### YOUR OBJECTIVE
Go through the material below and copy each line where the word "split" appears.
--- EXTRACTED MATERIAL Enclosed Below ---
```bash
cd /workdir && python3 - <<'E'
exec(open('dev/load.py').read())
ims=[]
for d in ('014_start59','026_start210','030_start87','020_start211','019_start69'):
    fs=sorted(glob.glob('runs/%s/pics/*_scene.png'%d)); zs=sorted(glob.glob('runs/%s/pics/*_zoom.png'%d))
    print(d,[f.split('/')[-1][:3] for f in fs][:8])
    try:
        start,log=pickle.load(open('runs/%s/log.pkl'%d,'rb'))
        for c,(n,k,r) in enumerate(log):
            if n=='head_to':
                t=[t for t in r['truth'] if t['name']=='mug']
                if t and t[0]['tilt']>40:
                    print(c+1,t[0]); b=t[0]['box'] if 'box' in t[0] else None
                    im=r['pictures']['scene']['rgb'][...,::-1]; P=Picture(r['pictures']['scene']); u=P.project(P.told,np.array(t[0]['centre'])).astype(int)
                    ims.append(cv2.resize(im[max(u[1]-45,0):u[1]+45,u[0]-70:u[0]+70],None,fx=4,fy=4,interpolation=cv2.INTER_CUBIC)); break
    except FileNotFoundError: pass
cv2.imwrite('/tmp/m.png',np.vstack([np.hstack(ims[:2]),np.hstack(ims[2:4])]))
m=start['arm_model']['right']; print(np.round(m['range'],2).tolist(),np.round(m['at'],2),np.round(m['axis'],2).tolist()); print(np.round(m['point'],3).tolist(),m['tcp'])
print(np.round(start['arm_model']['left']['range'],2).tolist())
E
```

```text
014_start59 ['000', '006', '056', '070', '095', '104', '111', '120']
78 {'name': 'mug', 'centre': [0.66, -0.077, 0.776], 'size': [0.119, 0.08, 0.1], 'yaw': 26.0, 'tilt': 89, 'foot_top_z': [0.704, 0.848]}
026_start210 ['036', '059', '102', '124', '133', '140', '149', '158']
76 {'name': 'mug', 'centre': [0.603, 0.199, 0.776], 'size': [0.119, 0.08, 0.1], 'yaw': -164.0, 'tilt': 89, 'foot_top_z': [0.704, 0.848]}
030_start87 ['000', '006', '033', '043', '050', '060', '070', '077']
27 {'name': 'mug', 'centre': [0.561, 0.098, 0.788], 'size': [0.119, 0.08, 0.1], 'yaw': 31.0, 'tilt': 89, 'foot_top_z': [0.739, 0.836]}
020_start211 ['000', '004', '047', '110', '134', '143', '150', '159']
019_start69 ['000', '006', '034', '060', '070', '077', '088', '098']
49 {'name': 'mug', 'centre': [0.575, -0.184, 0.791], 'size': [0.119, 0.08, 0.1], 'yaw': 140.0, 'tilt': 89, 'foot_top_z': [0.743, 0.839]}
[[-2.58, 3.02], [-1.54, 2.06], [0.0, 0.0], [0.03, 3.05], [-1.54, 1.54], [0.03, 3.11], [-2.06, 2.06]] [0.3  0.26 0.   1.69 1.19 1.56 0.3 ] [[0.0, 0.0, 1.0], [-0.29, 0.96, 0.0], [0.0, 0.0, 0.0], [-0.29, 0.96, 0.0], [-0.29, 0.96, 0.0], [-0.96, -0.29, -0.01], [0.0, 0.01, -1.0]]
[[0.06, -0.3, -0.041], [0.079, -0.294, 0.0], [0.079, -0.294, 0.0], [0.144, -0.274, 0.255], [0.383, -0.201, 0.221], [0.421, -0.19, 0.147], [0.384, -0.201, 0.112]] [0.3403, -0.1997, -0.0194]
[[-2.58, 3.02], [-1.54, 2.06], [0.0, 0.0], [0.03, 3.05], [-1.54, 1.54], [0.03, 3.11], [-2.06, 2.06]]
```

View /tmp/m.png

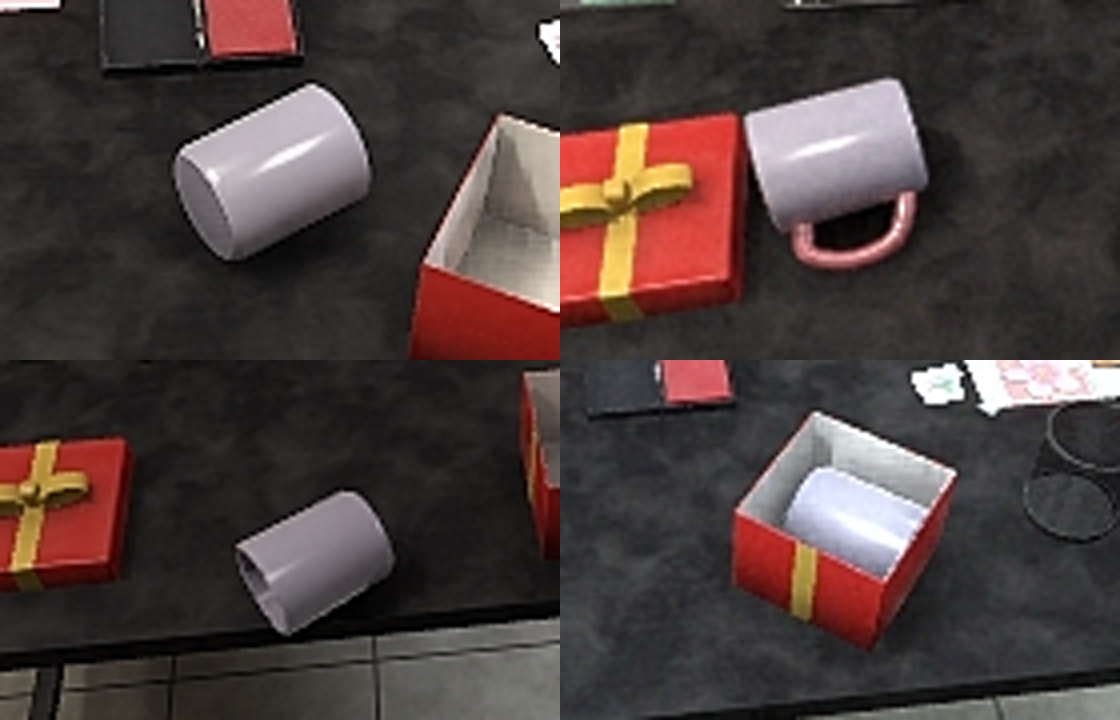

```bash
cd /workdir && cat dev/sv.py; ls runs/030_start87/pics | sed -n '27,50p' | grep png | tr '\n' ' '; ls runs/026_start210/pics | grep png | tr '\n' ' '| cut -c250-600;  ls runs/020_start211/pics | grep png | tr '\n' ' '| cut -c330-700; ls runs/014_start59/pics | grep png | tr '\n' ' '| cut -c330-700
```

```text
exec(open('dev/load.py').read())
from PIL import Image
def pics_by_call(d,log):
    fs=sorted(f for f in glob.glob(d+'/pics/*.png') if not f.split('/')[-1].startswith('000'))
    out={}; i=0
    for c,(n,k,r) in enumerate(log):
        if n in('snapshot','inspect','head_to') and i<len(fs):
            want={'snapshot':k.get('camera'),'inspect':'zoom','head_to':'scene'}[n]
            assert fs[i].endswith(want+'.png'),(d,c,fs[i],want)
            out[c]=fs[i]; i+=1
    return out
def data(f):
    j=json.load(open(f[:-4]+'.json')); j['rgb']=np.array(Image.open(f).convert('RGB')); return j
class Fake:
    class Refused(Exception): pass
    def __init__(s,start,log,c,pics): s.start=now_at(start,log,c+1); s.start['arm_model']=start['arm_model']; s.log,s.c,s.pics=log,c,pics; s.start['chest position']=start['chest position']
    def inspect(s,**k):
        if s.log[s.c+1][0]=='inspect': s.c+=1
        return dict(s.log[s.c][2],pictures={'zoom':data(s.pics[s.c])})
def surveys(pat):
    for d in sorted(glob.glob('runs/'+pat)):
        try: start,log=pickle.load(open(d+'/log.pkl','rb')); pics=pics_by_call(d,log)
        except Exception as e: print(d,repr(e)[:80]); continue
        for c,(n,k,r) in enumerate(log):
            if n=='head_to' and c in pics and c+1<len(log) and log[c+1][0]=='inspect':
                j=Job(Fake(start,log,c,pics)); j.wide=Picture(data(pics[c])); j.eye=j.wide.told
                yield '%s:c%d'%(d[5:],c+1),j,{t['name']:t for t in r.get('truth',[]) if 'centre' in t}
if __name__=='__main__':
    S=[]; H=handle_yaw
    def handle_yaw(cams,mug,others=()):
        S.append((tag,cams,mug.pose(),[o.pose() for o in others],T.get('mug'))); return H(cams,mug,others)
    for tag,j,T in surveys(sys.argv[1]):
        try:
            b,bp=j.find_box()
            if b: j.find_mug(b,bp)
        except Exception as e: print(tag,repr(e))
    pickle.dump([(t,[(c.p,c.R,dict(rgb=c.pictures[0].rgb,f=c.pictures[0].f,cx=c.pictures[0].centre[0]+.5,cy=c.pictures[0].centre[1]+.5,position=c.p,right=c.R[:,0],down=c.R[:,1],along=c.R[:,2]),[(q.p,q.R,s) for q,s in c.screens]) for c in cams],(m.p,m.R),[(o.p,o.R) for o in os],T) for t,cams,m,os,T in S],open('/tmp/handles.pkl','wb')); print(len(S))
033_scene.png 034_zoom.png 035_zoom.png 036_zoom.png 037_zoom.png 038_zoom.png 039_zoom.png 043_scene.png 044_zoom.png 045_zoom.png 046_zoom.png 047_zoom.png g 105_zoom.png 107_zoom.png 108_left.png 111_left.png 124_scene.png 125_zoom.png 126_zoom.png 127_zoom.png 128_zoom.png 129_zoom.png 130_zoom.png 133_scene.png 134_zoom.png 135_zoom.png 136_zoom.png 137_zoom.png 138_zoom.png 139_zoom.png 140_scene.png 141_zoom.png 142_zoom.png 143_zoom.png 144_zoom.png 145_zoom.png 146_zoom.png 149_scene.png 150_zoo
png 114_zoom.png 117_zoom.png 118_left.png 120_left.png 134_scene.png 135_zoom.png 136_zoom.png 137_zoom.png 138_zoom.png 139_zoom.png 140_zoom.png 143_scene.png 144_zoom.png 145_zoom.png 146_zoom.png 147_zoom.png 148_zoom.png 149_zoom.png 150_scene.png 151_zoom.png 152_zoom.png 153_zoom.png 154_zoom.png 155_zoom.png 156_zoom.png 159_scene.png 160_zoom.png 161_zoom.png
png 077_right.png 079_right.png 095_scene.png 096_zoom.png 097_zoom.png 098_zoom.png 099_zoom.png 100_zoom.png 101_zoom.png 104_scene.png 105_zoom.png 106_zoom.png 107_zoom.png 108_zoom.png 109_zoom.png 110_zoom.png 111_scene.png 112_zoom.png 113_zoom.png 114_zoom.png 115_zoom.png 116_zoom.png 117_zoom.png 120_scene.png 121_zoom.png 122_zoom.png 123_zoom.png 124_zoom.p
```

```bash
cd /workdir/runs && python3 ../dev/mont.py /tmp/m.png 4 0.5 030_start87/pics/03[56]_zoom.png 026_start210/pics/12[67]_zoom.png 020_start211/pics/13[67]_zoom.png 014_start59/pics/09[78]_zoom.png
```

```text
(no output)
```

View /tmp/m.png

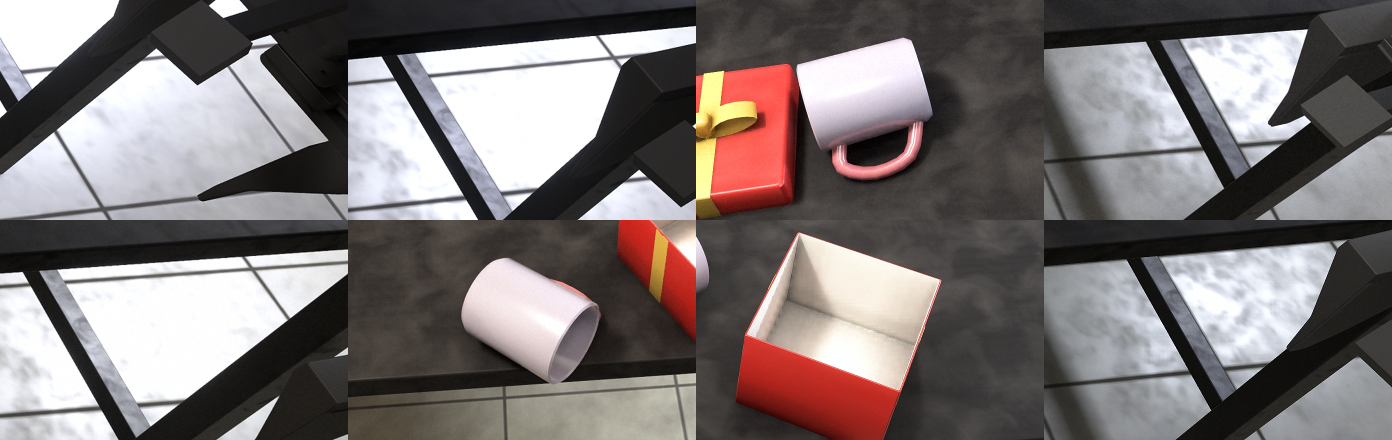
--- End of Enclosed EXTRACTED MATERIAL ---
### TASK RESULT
    print(d,[f.split('/')[-1][:3] for f in fs][:8])
    fs=sorted(f for f in glob.glob(d+'/pics/*.png') if not f.split('/')[-1].startswith('000'))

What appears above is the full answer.